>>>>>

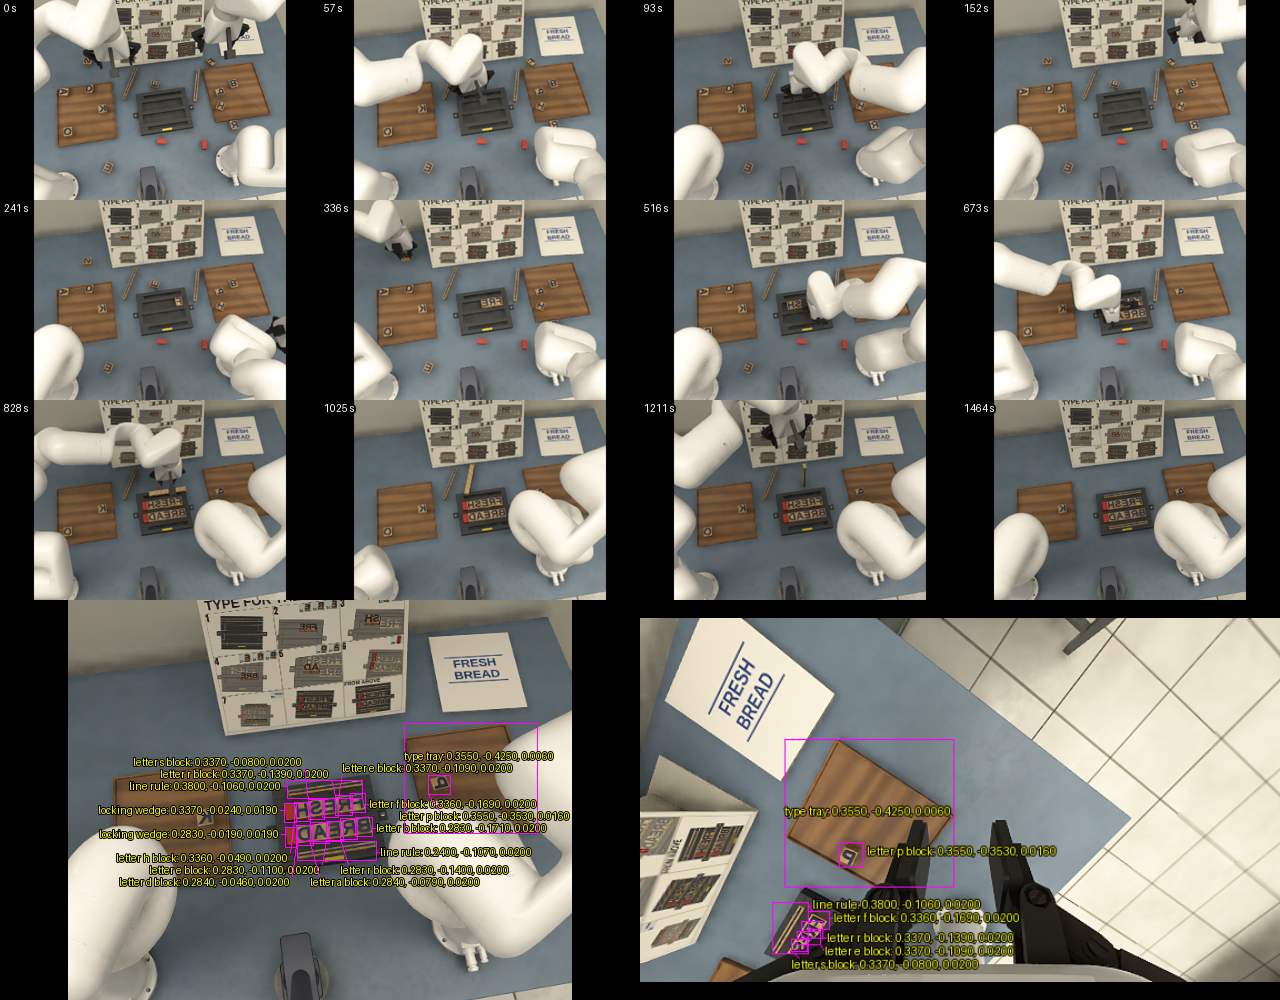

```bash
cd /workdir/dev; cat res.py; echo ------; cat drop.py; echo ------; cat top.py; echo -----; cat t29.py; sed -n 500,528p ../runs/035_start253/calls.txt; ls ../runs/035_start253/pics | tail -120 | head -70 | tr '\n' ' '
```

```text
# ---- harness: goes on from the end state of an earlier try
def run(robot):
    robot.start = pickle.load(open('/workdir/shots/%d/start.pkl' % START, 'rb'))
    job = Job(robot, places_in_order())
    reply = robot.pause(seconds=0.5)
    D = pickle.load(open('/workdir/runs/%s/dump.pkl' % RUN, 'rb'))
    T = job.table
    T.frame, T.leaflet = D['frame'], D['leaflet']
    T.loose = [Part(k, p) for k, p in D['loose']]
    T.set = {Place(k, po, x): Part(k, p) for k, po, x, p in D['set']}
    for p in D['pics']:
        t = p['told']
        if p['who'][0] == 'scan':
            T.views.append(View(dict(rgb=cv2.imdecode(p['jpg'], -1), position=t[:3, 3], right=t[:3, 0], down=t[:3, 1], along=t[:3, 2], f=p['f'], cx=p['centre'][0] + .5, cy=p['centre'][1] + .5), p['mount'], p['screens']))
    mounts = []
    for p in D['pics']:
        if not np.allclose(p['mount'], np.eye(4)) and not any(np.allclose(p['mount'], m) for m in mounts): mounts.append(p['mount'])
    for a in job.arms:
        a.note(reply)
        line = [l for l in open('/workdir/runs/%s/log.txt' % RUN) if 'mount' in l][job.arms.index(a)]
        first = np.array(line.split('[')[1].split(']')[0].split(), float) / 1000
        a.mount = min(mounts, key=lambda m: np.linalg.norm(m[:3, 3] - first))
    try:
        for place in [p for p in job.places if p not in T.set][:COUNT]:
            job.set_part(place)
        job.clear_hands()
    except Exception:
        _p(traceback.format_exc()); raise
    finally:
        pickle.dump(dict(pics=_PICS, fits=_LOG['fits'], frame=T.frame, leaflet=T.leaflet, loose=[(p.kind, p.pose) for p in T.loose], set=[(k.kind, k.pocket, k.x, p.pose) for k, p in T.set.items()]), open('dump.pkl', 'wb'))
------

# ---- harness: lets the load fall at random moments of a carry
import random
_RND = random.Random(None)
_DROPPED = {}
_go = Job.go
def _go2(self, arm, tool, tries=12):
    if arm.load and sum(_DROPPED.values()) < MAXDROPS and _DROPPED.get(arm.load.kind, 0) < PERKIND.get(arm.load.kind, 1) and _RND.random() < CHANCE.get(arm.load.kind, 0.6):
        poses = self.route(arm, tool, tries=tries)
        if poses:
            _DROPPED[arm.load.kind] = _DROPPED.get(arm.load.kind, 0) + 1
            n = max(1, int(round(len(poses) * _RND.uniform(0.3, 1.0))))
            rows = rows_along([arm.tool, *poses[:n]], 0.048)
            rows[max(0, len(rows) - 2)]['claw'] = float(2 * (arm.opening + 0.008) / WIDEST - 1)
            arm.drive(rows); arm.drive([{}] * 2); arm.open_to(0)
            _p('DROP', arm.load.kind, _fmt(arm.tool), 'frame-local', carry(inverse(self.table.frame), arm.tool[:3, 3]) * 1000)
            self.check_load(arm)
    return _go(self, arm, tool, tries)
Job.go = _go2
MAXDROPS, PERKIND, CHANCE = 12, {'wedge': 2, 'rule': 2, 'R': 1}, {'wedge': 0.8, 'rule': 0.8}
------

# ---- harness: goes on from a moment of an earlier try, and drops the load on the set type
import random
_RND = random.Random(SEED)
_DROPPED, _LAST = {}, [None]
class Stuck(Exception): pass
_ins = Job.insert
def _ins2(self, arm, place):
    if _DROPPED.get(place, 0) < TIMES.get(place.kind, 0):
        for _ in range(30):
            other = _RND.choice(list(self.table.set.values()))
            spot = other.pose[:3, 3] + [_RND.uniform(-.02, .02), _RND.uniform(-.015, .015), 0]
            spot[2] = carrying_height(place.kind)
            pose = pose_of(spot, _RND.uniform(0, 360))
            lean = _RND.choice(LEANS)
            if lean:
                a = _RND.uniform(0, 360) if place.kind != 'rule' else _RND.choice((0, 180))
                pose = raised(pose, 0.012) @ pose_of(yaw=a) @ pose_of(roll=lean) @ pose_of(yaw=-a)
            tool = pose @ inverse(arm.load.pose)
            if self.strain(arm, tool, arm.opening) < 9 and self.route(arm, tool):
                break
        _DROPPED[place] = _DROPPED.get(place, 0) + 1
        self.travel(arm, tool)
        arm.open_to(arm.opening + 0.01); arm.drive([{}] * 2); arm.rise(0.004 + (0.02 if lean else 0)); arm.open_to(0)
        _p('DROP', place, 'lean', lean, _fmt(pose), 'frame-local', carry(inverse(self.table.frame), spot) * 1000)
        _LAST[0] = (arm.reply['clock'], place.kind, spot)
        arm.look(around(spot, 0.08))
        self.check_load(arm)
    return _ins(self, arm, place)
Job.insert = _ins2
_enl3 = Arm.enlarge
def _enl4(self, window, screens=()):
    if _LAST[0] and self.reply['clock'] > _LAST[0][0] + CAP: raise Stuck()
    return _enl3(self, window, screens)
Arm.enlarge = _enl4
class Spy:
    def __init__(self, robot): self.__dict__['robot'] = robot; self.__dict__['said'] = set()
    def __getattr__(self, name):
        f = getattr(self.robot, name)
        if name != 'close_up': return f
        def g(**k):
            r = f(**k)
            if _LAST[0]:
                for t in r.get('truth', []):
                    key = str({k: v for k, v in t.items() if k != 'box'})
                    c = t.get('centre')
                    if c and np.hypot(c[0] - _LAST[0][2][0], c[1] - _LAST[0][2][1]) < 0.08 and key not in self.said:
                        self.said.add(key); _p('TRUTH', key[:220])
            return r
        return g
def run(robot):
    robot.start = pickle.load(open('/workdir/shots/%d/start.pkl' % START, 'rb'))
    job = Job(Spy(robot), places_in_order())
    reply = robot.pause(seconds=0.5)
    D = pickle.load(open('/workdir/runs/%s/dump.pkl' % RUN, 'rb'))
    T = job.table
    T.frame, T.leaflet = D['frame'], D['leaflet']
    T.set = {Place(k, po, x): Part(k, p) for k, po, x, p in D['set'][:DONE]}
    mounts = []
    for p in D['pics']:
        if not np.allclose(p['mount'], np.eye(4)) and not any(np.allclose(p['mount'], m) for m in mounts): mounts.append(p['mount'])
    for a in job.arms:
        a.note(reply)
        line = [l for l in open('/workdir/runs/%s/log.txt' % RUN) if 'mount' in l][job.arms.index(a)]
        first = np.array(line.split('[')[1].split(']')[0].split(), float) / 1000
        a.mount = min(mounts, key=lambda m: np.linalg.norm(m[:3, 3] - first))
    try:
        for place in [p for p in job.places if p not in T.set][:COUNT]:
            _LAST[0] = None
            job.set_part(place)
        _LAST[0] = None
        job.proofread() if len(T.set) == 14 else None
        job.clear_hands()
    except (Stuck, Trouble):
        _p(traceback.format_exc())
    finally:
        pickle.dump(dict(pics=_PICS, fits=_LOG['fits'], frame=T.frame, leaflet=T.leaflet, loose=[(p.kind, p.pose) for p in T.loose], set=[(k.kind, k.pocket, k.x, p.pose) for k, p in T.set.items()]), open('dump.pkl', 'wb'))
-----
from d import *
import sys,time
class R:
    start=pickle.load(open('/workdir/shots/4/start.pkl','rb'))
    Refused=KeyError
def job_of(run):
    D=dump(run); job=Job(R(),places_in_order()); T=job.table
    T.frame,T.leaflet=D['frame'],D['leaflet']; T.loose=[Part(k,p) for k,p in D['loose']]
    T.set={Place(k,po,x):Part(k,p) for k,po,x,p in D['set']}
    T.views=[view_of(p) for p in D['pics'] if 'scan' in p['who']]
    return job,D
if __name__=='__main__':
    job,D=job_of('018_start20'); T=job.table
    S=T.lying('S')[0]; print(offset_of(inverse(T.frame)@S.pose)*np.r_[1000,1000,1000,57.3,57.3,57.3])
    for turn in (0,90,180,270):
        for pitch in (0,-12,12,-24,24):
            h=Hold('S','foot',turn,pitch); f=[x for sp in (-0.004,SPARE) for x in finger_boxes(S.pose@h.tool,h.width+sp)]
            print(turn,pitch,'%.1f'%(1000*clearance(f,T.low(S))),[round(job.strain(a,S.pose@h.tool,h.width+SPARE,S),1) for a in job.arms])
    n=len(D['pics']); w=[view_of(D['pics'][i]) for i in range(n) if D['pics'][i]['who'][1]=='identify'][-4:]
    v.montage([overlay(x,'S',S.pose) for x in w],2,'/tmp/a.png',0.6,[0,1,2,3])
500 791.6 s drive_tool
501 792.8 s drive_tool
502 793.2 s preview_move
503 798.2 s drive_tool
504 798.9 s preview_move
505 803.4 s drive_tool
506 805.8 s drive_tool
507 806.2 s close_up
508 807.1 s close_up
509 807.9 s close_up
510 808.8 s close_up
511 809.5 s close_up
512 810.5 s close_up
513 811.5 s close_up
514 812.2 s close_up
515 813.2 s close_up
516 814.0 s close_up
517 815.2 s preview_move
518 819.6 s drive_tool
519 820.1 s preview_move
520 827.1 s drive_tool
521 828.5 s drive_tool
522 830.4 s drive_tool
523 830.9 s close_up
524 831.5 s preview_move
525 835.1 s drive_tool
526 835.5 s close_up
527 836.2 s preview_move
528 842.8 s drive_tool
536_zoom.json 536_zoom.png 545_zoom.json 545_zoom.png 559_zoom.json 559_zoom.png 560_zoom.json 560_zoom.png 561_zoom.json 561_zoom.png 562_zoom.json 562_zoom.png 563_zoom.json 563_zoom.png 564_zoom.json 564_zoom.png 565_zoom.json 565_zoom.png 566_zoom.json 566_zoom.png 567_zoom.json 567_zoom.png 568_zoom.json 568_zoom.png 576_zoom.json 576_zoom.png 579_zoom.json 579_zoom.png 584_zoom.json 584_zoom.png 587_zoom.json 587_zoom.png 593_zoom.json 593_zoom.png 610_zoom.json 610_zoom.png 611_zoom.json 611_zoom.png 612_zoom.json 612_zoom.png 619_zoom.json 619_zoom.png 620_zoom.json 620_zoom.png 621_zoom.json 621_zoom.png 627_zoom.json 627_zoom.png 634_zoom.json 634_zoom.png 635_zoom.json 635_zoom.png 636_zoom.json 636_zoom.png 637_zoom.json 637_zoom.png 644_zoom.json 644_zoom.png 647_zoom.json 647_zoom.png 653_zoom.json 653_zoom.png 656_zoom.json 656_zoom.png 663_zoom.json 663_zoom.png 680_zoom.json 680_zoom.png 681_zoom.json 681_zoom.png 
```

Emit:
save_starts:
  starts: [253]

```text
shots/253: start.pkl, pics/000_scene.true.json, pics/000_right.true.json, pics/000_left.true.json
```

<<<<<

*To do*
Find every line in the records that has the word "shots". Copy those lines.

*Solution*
    robot.start = pickle.load(open('/workdir/shots/%d/start.pkl' % START, 'rb'))
    robot.start = pickle.load(open('/workdir/shots/%d/start.pkl' % START, 'rb'))
    start=pickle.load(open('/workdir/shots/4/start.pkl','rb'))
shots/253: start.pkl, pics/000_scene.true.json, pics/000_right.true.json, pics/000_left.true.json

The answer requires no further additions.